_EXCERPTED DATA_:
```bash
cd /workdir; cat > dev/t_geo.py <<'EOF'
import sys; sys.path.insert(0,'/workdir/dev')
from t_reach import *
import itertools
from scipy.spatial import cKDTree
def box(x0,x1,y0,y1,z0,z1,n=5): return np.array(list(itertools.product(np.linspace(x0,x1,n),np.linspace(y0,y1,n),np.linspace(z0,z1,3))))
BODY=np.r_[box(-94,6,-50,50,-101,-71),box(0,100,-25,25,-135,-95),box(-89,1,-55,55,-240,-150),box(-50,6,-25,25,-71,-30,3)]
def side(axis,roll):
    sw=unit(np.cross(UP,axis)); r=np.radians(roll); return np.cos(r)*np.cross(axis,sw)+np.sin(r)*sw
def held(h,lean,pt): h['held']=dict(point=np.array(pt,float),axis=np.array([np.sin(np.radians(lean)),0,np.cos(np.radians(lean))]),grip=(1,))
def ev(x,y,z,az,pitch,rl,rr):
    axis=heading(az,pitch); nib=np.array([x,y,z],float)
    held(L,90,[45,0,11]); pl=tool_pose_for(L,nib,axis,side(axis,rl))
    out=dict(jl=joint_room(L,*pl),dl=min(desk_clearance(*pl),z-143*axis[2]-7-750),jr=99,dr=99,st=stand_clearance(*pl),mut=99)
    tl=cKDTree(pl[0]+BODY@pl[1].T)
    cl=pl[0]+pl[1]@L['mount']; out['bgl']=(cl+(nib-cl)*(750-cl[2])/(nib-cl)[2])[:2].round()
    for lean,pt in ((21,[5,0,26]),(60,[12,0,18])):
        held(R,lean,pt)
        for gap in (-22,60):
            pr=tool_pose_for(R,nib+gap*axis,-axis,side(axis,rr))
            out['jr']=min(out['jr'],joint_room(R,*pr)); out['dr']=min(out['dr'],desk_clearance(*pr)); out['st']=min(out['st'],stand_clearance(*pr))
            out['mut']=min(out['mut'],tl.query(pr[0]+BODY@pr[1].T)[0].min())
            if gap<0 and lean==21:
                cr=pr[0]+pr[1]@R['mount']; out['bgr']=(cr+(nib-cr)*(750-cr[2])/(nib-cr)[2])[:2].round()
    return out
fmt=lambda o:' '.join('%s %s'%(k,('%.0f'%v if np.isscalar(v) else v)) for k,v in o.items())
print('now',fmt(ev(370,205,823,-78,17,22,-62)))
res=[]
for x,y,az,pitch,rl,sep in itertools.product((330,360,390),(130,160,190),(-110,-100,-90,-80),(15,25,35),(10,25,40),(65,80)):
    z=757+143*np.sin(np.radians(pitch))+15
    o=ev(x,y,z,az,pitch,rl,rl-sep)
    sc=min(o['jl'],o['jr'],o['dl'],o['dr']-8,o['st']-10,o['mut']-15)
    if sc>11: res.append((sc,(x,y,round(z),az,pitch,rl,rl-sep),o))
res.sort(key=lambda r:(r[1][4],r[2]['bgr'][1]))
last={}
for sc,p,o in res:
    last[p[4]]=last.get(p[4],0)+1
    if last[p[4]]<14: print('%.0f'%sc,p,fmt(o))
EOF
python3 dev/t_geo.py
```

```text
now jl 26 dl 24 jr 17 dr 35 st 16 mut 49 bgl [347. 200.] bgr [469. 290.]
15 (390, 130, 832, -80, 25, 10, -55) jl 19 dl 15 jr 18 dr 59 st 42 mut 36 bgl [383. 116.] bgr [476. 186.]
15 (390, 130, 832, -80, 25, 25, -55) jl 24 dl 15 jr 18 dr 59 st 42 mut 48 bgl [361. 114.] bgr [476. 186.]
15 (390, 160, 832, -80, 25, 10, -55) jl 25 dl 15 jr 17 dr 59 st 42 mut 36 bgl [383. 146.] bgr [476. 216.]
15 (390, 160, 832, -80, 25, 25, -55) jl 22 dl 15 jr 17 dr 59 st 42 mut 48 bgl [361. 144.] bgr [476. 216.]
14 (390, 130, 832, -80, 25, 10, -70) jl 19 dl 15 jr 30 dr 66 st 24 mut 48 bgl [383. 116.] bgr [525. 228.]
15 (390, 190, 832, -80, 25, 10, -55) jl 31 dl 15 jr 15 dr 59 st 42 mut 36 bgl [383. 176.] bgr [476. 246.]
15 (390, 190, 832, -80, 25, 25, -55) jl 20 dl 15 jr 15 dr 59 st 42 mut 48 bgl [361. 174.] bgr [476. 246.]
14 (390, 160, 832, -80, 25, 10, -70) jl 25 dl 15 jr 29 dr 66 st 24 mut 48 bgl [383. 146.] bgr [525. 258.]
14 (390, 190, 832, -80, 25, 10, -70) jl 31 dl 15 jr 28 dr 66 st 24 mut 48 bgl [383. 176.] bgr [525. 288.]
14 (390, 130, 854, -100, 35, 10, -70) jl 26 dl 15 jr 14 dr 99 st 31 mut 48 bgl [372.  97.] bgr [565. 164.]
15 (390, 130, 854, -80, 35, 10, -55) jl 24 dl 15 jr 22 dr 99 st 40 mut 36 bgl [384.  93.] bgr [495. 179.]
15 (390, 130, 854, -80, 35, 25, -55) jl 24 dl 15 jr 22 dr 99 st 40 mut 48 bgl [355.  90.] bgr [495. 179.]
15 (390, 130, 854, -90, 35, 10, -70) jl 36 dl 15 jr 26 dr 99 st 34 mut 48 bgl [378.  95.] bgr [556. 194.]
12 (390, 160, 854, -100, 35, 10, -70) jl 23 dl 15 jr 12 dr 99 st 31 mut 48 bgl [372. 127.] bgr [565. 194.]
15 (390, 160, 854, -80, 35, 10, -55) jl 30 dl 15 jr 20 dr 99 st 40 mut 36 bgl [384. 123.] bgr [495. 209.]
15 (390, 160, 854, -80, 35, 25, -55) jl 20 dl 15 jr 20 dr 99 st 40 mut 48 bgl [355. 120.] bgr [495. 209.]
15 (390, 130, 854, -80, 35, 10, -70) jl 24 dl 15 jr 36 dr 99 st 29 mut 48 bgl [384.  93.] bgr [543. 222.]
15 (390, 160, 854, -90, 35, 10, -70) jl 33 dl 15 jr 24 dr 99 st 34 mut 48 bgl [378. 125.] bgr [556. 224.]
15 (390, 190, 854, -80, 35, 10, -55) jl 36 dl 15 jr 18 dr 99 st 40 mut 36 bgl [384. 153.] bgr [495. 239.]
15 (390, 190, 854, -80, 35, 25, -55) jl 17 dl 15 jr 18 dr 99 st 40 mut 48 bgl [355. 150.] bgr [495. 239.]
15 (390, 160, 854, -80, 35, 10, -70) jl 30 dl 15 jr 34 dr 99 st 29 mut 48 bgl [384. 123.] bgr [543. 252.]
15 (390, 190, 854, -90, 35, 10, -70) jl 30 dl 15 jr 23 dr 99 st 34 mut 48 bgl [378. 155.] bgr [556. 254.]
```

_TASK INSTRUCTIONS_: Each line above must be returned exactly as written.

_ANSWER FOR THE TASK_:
```bash
cd /workdir; cat > dev/t_geo.py <<'EOF'
import sys; sys.path.insert(0,'/workdir/dev')
from t_reach import *
import itertools
from scipy.spatial import cKDTree
def box(x0,x1,y0,y1,z0,z1,n=5): return np.array(list(itertools.product(np.linspace(x0,x1,n),np.linspace(y0,y1,n),np.linspace(z0,z1,3))))
BODY=np.r_[box(-94,6,-50,50,-101,-71),box(0,100,-25,25,-135,-95),box(-89,1,-55,55,-240,-150),box(-50,6,-25,25,-71,-30,3)]
def side(axis,roll):
    sw=unit(np.cross(UP,axis)); r=np.radians(roll); return np.cos(r)*np.cross(axis,sw)+np.sin(r)*sw
def held(h,lean,pt): h['held']=dict(point=np.array(pt,float),axis=np.array([np.sin(np.radians(lean)),0,np.cos(np.radians(lean))]),grip=(1,))
def ev(x,y,z,az,pitch,rl,rr):
    axis=heading(az,pitch); nib=np.array([x,y,z],float)
    held(L,90,[45,0,11]); pl=tool_pose_for(L,nib,axis,side(axis,rl))
    out=dict(jl=joint_room(L,*pl),dl=min(desk_clearance(*pl),z-143*axis[2]-7-750),jr=99,dr=99,st=stand_clearance(*pl),mut=99)
    tl=cKDTree(pl[0]+BODY@pl[1].T)
    cl=pl[0]+pl[1]@L['mount']; out['bgl']=(cl+(nib-cl)*(750-cl[2])/(nib-cl)[2])[:2].round()
    for lean,pt in ((21,[5,0,26]),(60,[12,0,18])):
        held(R,lean,pt)
        for gap in (-22,60):
            pr=tool_pose_for(R,nib+gap*axis,-axis,side(axis,rr))
            out['jr']=min(out['jr'],joint_room(R,*pr)); out['dr']=min(out['dr'],desk_clearance(*pr)); out['st']=min(out['st'],stand_clearance(*pr))
            out['mut']=min(out['mut'],tl.query(pr[0]+BODY@pr[1].T)[0].min())
            if gap<0 and lean==21:
                cr=pr[0]+pr[1]@R['mount']; out['bgr']=(cr+(nib-cr)*(750-cr[2])/(nib-cr)[2])[:2].round()
    return out
fmt=lambda o:' '.join('%s %s'%(k,('%.0f'%v if np.isscalar(v) else v)) for k,v in o.items())
print('now',fmt(ev(370,205,823,-78,17,22,-62)))
res=[]
for x,y,az,pitch,rl,sep in itertools.product((330,360,390),(130,160,190),(-110,-100,-90,-80),(15,25,35),(10,25,40),(65,80)):
    z=757+143*np.sin(np.radians(pitch))+15
    o=ev(x,y,z,az,pitch,rl,rl-sep)
    sc=min(o['jl'],o['jr'],o['dl'],o['dr']-8,o['st']-10,o['mut']-15)
    if sc>11: res.append((sc,(x,y,round(z),az,pitch,rl,rl-sep),o))
res.sort(key=lambda r:(r[1][4],r[2]['bgr'][1]))
last={}
for sc,p,o in res:
    last[p[4]]=last.get(p[4],0)+1
    if last[p[4]]<14: print('%.0f'%sc,p,fmt(o))
EOF
python3 dev/t_geo.py
```

```text
now jl 26 dl 24 jr 17 dr 35 st 16 mut 49 bgl [347. 200.] bgr [469. 290.]
15 (390, 130, 832, -80, 25, 10, -55) jl 19 dl 15 jr 18 dr 59 st 42 mut 36 bgl [383. 116.] bgr [476. 186.]
15 (390, 130, 832, -80, 25, 25, -55) jl 24 dl 15 jr 18 dr 59 st 42 mut 48 bgl [361. 114.] bgr [476. 186.]
15 (390, 160, 832, -80, 25, 10, -55) jl 25 dl 15 jr 17 dr 59 st 42 mut 36 bgl [383. 146.] bgr [476. 216.]
15 (390, 160, 832, -80, 25, 25, -55) jl 22 dl 15 jr 17 dr 59 st 42 mut 48 bgl [361. 144.] bgr [476. 216.]
14 (390, 130, 832, -80, 25, 10, -70) jl 19 dl 15 jr 30 dr 66 st 24 mut 48 bgl [383. 116.] bgr [525. 228.]
15 (390, 190, 832, -80, 25, 10, -55) jl 31 dl 15 jr 15 dr 59 st 42 mut 36 bgl [383. 176.] bgr [476. 246.]
15 (390, 190, 832, -80, 25, 25, -55) jl 20 dl 15 jr 15 dr 59 st 42 mut 48 bgl [361. 174.] bgr [476. 246.]
14 (390, 160, 832, -80, 25, 10, -70) jl 25 dl 15 jr 29 dr 66 st 24 mut 48 bgl [383. 146.] bgr [525. 258.]
14 (390, 190, 832, -80, 25, 10, -70) jl 31 dl 15 jr 28 dr 66 st 24 mut 48 bgl [383. 176.] bgr [525. 288.]
14 (390, 130, 854, -100, 35, 10, -70) jl 26 dl 15 jr 14 dr 99 st 31 mut 48 bgl [372.  97.] bgr [565. 164.]
15 (390, 130, 854, -80, 35, 10, -55) jl 24 dl 15 jr 22 dr 99 st 40 mut 36 bgl [384.  93.] bgr [495. 179.]
15 (390, 130, 854, -80, 35, 25, -55) jl 24 dl 15 jr 22 dr 99 st 40 mut 48 bgl [355.  90.] bgr [495. 179.]
15 (390, 130, 854, -90, 35, 10, -70) jl 36 dl 15 jr 26 dr 99 st 34 mut 48 bgl [378.  95.] bgr [556. 194.]
12 (390, 160, 854, -100, 35, 10, -70) jl 23 dl 15 jr 12 dr 99 st 31 mut 48 bgl [372. 127.] bgr [565. 194.]
15 (390, 160, 854, -80, 35, 10, -55) jl 30 dl 15 jr 20 dr 99 st 40 mut 36 bgl [384. 123.] bgr [495. 209.]
15 (390, 160, 854, -80, 35, 25, -55) jl 20 dl 15 jr 20 dr 99 st 40 mut 48 bgl [355. 120.] bgr [495. 209.]
15 (390, 130, 854, -80, 35, 10, -70) jl 24 dl 15 jr 36 dr 99 st 29 mut 48 bgl [384.  93.] bgr [543. 222.]
15 (390, 160, 854, -90, 35, 10, -70) jl 33 dl 15 jr 24 dr 99 st 34 mut 48 bgl [378. 125.] bgr [556. 224.]
15 (390, 190, 854, -80, 35, 10, -55) jl 36 dl 15 jr 18 dr 99 st 40 mut 36 bgl [384. 153.] bgr [495. 239.]
15 (390, 190, 854, -80, 35, 25, -55) jl 17 dl 15 jr 18 dr 99 st 40 mut 48 bgl [355. 150.] bgr [495. 239.]
15 (390, 160, 854, -80, 35, 10, -70) jl 30 dl 15 jr 34 dr 99 st 29 mut 48 bgl [384. 123.] bgr [543. 252.]
15 (390, 190, 854, -90, 35, 10, -70) jl 30 dl 15 jr 23 dr 99 st 34 mut 48 bgl [378. 155.] bgr [556. 254.]
```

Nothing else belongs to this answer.